Given positive integer $n$ and $x_1, x_2, \cdots, x_{n - 1}, x_n \in (0, 1)$ such that for all $i = \overline{1, n}$, we always have that $$\large \sum_{i \ne j}\frac{1}{x_i - x_j} = \frac{1}{1 - x_i} - \frac{1}{x_i}$$. Calculate the value of $\displaystyle \sum_{i = 1}^nx_i$.

We have that
$$\sum_{j \ne 1}\frac{1}{x_1 - x_j} = \frac{1}{1 - x_1} - \frac{1}{x_1}$$
$$\sum_{j \ne 2}\frac{1}{x_2 - x_j} = \frac{1}{1 - x_2} - \frac{1}{x_2}$$
$$\vdots$$
$$\sum_{j \ne \left\lfloor\frac{n}{2}\right\rfloor - 1}\frac{1}{x_{\left\lfloor\frac{n}{2}\right\rfloor - 1} - x_j} = \frac{1}{1 - x_{\left\lfloor\frac{n}{2}\right\rfloor - 1}} - \frac{1}{x_{\left\lfloor\frac{n}{2}\right\rfloor - 1}}$$
$$\sum_{j \ne \left\lfloor\frac{n}{2}\right\rfloor}\frac{1}{x_\left\lfloor\frac{n}{2}\right\rfloor - x_j} = \frac{1}{1 - x_\left\lfloor\frac{n}{2}\right\rfloor} - \frac{1}{x_\left\lfloor\frac{n}{2}\right\rfloor}$$
$$\implies \sum_{j \ne 1}\frac{1}{x_1 - x_j} + \sum_{j \ne 2}\frac{1}{x_2 - x_j} + \cdots + \sum_{j \ne \left\lfloor\frac{n}{2}\right\rfloor - 1}\frac{1}{x_{\left\lfloor\frac{n}{2}\right\rfloor - 1} - x_j} + \sum_{j \ne \left\lfloor\frac{n}{2}\right\rfloor}\frac{1}{x_\left\lfloor\frac{n}{2}\right\rfloor - x_j}$$
$$ = \sum_{i = 1}^\left\lfloor\frac{n}{2}\right\rfloor\dfrac{1}{1 - x_i} - \sum_{i = 1}^\left\lfloor\frac{n}{2}\right\rfloor\dfrac{1}{x_i}$$
Similarly, $$\implies \sum_{j \ne \left\lfloor\frac{n}{2}\right\rfloor + 1}\frac{1}{x_{\left\lfloor\frac{n}{2}\right\rfloor + 1} - x_j} + \sum_{j \ne \left\lfloor\frac{n}{2}\right\rfloor + 2}\frac{1}{x_{\left\lfloor\frac{n}{2}\right\rfloor + 2} - x_j} + \cdots + \sum_{j \ne n - 1}\frac{1}{x_{n - 1} - x_j} + \sum_{j \ne n}\frac{1}{x_n - x_j}$$
$$ = \sum_{i = \left\lfloor\frac{n}{2}\right\rfloor + 1}^n\dfrac{1}{1 - x_i} - \sum_{i = \left\lfloor\frac{n}{2}\right\rfloor + 1}^n\dfrac{1}{x_i}$$
But that's all I got.
 A: Let $P(x) = \prod_{k=1}^n (x-x_k) = x^n - Ax^{n-1} + \cdots$ and by
Vieta's formula, $\displaystyle\;A = \sum_{i=1}^n x_i$
In terms of $P(x)$, the horrible sum on LHS equals to
$$\sum_{j=1,\ne i}^n \frac{1}{x_i-x_j} = \frac12 \frac{P''(x_i)}{P'(x_i)}$$
This implies following rational function and hence its numerator vanishes at $n$ points $x_1,\ldots,x_n$.

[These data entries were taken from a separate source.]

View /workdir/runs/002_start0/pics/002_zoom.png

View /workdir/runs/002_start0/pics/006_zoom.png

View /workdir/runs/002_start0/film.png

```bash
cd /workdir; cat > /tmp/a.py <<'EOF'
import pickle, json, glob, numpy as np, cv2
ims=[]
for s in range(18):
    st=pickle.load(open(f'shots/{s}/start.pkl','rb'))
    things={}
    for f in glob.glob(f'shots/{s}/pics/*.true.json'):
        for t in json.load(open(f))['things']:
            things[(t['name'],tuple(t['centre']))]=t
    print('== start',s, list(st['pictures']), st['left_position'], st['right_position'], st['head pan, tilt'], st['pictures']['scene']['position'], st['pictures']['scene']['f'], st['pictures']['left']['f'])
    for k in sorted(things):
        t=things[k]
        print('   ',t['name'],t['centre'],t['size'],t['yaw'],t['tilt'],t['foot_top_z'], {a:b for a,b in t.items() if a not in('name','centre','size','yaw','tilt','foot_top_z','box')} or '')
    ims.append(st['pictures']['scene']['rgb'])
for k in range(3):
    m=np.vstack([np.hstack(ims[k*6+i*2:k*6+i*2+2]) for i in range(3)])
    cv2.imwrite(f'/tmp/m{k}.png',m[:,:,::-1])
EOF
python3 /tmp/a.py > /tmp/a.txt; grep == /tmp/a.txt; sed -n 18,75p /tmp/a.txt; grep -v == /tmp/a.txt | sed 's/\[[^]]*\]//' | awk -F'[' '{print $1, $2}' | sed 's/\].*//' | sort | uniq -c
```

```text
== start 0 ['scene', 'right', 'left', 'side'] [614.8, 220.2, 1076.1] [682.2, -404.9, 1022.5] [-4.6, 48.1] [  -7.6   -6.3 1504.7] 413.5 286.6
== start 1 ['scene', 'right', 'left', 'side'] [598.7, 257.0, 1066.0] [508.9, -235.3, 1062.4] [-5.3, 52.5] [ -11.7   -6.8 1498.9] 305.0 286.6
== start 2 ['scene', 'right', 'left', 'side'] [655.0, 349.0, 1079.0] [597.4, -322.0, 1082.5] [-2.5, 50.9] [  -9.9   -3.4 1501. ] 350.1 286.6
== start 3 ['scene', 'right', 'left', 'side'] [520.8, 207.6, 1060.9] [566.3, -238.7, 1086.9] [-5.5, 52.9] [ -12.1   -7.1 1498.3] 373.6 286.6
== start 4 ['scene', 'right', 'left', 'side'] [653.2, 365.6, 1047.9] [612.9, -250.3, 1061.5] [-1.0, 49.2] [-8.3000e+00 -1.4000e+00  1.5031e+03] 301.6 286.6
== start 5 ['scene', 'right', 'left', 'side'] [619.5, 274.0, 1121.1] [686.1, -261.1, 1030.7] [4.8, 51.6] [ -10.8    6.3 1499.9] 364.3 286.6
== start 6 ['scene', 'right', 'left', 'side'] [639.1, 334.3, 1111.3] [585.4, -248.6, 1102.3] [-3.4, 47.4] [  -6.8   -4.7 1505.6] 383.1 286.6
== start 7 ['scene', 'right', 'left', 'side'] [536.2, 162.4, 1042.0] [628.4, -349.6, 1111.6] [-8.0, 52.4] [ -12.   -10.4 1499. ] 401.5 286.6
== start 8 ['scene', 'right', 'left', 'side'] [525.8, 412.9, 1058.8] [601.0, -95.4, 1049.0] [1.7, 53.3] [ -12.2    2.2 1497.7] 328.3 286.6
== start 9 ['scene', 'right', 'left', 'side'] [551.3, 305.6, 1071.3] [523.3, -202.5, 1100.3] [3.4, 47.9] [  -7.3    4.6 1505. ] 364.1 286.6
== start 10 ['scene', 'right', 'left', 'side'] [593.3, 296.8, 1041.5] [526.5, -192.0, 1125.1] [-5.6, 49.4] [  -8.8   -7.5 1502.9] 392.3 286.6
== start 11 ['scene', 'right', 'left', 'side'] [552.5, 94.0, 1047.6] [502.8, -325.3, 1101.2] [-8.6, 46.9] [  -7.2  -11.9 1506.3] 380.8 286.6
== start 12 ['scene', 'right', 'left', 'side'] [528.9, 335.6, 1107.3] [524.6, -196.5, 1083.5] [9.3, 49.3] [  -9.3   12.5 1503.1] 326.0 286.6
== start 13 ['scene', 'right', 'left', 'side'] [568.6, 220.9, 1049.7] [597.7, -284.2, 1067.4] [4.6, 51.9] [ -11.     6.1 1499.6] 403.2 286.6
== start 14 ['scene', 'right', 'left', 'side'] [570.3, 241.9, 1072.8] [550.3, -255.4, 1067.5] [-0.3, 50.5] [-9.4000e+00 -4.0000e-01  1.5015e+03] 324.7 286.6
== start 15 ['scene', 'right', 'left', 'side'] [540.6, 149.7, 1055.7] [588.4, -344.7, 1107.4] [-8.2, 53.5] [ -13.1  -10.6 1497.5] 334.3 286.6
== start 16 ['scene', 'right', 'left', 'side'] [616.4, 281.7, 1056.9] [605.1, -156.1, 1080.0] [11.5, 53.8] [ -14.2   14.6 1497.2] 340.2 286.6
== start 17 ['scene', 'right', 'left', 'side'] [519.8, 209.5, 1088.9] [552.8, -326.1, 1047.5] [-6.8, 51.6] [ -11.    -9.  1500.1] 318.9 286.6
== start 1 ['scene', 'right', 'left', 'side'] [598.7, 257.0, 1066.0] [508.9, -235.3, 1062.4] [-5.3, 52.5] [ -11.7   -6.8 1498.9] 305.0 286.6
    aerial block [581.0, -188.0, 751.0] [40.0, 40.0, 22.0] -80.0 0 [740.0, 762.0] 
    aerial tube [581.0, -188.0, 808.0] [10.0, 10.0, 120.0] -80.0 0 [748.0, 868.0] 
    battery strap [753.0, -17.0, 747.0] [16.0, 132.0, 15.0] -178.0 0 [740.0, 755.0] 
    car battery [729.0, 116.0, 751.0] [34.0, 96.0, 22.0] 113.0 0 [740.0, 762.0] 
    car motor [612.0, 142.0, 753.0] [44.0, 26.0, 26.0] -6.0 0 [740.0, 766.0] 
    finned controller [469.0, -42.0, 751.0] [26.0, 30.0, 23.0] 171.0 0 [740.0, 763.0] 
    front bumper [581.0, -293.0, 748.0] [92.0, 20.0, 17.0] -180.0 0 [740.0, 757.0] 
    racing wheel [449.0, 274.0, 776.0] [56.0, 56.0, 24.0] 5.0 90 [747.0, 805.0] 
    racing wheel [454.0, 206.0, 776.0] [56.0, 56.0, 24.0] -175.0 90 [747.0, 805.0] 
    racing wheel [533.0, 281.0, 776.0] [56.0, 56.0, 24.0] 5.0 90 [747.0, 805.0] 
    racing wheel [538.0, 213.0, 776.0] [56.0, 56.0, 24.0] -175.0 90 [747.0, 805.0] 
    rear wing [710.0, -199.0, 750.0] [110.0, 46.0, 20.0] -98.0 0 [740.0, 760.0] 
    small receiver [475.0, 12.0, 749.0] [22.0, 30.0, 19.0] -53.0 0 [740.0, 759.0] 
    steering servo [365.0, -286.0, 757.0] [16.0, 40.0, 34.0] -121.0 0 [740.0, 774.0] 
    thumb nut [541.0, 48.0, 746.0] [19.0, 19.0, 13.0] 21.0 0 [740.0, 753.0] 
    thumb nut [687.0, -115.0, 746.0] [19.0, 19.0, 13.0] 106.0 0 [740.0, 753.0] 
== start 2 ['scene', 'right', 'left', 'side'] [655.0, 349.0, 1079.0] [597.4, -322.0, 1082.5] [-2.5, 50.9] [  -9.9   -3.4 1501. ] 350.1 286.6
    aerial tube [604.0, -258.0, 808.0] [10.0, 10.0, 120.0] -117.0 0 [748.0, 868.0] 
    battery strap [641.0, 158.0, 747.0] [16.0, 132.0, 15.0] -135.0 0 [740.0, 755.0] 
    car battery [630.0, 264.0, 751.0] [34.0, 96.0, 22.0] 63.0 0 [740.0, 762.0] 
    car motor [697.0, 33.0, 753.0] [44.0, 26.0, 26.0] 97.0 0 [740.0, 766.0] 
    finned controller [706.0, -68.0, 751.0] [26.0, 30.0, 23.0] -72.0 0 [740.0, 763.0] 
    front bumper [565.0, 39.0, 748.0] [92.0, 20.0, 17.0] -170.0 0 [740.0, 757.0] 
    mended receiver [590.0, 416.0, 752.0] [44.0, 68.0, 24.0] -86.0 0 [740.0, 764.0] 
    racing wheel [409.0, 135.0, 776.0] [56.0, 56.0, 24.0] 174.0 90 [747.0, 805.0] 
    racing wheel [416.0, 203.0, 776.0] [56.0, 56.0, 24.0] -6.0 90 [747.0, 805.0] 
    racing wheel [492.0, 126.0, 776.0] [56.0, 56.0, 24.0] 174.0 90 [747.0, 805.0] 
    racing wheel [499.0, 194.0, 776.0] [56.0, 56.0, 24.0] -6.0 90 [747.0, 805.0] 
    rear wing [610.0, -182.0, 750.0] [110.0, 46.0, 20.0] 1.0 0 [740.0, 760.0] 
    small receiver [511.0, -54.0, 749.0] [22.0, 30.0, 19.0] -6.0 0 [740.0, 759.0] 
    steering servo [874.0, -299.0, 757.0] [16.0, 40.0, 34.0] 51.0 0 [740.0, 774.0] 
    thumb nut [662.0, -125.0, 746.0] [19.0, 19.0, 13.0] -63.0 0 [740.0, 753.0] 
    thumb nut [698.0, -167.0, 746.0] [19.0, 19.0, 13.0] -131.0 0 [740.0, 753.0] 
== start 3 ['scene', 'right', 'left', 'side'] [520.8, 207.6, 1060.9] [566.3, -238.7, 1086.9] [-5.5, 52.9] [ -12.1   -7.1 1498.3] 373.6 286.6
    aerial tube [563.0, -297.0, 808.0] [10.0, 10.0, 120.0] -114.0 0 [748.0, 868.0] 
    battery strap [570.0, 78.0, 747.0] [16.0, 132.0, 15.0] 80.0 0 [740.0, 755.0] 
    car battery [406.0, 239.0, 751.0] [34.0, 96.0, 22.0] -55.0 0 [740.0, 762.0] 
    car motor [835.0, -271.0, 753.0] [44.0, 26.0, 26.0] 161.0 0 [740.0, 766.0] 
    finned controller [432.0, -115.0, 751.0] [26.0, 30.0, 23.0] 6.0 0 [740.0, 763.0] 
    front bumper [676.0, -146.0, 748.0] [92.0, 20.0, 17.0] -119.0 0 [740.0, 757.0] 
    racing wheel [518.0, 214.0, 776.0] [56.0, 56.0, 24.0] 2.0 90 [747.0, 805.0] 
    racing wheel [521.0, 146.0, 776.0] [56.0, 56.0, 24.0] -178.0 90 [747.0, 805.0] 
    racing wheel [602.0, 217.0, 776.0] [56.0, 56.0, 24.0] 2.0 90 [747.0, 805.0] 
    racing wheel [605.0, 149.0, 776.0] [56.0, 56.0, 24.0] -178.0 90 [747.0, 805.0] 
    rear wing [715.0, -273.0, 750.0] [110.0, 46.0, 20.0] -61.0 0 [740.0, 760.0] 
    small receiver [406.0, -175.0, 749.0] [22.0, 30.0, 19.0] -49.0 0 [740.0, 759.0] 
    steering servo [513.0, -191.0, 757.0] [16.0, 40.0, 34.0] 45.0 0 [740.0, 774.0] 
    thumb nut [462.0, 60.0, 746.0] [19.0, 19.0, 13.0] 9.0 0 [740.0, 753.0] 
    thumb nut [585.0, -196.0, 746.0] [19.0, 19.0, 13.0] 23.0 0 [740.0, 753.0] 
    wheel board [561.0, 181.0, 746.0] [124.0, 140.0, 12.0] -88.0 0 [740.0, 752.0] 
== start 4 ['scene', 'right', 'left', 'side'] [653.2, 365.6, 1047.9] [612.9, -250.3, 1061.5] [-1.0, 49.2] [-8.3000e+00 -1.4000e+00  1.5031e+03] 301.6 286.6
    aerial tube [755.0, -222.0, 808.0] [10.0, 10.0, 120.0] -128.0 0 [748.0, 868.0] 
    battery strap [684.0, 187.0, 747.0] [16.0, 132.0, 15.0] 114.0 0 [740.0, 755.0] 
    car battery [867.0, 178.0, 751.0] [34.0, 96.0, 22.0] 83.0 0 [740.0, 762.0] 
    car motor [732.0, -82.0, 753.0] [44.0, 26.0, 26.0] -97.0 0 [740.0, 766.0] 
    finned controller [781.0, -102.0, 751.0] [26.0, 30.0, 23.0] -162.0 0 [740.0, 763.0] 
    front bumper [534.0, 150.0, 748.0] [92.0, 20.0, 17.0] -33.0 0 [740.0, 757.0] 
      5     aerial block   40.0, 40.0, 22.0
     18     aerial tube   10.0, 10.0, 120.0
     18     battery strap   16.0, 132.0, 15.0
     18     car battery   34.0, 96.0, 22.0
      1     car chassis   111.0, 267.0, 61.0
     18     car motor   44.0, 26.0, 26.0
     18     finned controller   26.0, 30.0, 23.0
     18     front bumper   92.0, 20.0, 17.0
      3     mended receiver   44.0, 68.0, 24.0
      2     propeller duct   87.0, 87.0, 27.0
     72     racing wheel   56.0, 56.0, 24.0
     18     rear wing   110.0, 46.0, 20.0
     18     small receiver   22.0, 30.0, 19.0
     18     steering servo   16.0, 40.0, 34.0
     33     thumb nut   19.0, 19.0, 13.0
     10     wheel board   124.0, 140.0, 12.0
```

$$\frac12\frac{P''(x)}{P'(x)} - \frac{1}{1-x} + \frac{1}{x} = 
\frac{(4x-2)P'(x) + (x^2-x)P''(x)}{2x(x-1)P'(x)}
$$
The numerator is a polynomial of degree at most $n$. So it is a multiple of $P(x)$. Comparing coefficients of $x^n$, we obtain
$$(4x-2)P'(x) + (x^2-x)P''(x) - n(n+3)P(x) = 0$$
Throwing the expansion $P(x) = x^n - Ax^{n-1} + \cdots$ into above expression and extract the coefficient of $x^{n-1}$, we obtain
$$(2n+2)A - (n^2+n) = 0\quad\implies\quad \sum_{i=1}^n x_i = A = \frac{n}{2}$$
Update
For a solution without calculus, multiply both sides by $x_i(1-x_i)$ and sum over $i$. One obtain:
$$\sum_{i,j;j\ne i}\frac{x_i - x_i^2}{x_i - x_j} = \sum_{i=1}^n(2 x_i - 1) = 2A - n$$
Swapping the summation index $i,j$ in LHS and take averages, we obtain
$$\begin{align}
{\rm LHS} = \sum_{i,j;j\ne i}\frac{x_i - x_i^2}{x_i - x_j}
&= \frac12\sum_{i,j;j \ne i}\frac{(x_i - x_i^2) - (x_j - x_j^2)}{x_i - x_j}\\
&= \frac12\sum_{i,j;j \ne i}(1 - x_i - x_j)\\
&= \frac12\left[\sum_{1 \le i,j \le n}(1 - x_i - x_j) - \sum_{i=1}^n (1 - 2x_i)\right]\\
&= \frac12\left[(n^2 - 2nA) - (n - 2A)\right]
\end{align}
$$
Combine with RHS $= 2A - n$, we get
$$n^2 - 2nA - n + 2A = 4A - 2n
\iff n(n+1) = 2(n+1) A$$
This leads to $A = \frac{n}{2}$ again.